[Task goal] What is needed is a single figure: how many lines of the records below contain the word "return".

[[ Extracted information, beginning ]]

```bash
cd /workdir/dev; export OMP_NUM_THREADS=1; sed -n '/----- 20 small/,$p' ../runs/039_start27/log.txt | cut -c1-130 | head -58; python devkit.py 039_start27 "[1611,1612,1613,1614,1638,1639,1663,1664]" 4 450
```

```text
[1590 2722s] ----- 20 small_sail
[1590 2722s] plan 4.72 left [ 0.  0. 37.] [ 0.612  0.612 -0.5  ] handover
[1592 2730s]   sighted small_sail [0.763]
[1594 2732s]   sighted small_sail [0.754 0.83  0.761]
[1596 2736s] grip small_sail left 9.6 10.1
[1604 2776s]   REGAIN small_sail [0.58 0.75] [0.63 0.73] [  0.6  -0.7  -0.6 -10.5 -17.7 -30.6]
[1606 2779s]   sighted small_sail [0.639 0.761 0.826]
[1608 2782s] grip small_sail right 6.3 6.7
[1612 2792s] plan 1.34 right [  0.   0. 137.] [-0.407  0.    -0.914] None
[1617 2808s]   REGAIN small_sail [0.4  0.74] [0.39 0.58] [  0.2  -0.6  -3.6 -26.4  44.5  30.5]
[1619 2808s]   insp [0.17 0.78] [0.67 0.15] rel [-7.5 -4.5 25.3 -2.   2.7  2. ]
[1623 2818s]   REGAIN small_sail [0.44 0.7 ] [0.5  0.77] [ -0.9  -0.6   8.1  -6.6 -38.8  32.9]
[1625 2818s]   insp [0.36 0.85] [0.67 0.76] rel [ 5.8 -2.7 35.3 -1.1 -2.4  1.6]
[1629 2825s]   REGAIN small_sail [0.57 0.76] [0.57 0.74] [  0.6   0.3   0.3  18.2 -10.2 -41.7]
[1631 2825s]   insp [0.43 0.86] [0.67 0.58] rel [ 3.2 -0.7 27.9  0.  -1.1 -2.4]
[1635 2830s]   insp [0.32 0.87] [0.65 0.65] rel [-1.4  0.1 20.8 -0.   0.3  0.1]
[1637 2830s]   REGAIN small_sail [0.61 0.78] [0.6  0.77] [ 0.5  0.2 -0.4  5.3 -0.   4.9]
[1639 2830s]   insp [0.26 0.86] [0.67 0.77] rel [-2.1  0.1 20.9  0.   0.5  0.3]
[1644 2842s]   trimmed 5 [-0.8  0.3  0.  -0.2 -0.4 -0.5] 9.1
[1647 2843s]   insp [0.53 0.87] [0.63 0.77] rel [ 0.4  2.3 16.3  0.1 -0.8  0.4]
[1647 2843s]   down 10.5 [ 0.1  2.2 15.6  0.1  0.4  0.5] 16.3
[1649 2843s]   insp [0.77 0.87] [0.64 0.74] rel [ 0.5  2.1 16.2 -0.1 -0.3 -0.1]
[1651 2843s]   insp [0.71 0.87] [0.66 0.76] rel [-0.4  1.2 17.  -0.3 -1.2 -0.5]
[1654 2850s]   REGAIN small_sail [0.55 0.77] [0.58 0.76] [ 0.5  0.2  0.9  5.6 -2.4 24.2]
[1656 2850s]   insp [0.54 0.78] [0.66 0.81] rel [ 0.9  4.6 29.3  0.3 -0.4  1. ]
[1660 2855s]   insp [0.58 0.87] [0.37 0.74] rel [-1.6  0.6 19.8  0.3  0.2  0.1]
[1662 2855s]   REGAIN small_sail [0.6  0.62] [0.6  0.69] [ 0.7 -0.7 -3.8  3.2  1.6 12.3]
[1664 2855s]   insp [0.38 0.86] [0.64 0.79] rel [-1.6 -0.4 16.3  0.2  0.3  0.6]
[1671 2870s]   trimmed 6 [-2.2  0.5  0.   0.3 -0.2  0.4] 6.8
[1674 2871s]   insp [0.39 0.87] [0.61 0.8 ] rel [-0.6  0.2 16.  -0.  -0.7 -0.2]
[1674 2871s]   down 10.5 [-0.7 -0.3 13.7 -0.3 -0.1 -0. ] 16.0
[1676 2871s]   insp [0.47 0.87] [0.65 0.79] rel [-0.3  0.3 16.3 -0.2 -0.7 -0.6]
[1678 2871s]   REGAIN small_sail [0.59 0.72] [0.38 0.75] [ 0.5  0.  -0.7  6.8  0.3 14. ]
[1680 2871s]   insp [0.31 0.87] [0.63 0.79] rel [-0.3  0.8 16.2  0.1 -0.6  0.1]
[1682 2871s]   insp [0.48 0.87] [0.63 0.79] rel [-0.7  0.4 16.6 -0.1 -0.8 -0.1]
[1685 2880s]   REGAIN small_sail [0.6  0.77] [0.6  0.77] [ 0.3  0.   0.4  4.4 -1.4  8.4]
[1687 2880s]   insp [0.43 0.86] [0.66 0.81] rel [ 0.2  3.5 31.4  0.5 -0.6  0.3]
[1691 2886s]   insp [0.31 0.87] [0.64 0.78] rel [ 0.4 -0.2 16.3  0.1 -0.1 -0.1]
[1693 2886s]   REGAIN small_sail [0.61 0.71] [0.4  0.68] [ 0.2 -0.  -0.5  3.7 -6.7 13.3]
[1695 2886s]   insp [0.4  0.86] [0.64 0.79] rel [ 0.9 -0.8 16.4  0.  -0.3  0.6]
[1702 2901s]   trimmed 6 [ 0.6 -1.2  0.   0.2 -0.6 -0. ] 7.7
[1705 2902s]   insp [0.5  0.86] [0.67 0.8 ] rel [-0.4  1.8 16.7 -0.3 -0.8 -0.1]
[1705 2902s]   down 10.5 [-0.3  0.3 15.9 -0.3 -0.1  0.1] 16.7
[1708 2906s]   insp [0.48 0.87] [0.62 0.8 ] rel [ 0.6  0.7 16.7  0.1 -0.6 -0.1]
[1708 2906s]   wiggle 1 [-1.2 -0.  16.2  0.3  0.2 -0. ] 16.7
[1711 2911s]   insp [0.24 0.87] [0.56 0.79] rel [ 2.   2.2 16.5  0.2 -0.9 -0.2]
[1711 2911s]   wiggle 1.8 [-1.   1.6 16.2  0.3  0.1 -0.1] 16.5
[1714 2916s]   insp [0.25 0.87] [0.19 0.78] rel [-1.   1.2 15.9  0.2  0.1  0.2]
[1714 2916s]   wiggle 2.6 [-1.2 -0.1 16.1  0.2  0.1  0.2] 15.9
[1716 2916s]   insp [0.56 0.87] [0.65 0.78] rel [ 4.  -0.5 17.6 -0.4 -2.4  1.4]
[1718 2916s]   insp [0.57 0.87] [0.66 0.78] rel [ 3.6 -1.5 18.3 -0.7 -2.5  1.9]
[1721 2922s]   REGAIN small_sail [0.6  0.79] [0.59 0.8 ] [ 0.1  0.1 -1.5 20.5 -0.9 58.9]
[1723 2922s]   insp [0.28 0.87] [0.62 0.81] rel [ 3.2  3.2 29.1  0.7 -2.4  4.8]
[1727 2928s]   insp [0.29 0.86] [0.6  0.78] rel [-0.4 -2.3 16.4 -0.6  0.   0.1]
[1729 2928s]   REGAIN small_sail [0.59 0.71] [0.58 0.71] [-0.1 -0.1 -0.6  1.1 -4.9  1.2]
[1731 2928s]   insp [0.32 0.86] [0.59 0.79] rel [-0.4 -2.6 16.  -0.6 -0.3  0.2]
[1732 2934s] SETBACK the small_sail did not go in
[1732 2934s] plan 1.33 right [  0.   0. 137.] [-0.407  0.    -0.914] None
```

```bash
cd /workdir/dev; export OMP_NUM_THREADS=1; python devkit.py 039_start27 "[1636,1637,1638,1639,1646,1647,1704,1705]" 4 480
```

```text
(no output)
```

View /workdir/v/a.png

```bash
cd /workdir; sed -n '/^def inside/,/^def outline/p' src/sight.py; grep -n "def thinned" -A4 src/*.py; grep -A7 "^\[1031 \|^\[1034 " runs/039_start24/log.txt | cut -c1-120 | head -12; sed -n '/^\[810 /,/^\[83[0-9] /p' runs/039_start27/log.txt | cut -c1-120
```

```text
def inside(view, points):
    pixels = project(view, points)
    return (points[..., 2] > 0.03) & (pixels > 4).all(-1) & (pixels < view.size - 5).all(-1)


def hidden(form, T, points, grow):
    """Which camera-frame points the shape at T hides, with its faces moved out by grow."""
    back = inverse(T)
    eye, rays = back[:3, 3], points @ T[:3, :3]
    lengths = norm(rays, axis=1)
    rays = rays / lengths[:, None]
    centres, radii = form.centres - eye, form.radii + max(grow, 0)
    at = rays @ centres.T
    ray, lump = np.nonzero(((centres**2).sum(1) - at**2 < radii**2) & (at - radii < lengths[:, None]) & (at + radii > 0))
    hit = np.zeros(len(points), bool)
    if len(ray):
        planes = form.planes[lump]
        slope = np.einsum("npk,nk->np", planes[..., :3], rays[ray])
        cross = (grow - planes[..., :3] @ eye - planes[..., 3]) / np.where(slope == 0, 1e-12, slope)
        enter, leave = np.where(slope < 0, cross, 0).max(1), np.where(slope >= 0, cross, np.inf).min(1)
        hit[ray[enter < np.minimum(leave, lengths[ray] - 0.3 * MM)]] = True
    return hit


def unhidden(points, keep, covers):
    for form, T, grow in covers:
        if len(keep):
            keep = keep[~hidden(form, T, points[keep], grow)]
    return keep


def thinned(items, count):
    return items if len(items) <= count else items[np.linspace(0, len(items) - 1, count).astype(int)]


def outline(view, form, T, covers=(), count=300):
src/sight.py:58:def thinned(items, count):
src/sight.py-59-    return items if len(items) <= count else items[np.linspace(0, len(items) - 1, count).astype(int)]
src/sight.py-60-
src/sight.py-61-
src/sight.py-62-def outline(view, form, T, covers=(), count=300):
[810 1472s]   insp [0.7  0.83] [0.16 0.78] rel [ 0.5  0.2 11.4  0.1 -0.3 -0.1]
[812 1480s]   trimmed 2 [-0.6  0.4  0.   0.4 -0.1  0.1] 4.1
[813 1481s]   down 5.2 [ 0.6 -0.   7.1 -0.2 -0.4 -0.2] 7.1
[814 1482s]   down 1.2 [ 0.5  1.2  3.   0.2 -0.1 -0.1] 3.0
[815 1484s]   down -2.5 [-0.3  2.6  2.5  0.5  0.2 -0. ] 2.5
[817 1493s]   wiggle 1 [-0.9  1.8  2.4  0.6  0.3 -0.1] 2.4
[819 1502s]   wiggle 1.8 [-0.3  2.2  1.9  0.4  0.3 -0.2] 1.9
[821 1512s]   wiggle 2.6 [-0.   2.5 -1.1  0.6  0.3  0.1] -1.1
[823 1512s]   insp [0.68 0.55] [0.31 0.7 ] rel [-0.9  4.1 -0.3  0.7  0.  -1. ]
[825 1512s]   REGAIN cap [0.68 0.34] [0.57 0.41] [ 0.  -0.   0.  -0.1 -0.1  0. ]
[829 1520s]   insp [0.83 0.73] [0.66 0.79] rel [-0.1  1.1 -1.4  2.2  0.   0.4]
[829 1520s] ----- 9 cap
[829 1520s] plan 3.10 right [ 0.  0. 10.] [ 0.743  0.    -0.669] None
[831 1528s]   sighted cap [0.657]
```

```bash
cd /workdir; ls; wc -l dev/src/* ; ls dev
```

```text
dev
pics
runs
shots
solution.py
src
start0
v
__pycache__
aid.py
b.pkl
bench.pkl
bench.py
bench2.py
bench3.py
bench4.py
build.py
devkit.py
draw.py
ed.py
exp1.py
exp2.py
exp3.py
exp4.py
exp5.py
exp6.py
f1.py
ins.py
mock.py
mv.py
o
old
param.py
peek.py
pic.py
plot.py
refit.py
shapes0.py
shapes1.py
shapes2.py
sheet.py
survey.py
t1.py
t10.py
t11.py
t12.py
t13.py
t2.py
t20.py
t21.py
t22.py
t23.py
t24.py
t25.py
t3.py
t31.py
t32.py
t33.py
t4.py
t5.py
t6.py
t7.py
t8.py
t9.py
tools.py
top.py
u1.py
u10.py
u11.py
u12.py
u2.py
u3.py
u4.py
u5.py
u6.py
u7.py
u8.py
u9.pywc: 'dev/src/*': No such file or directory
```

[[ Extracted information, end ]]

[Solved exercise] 5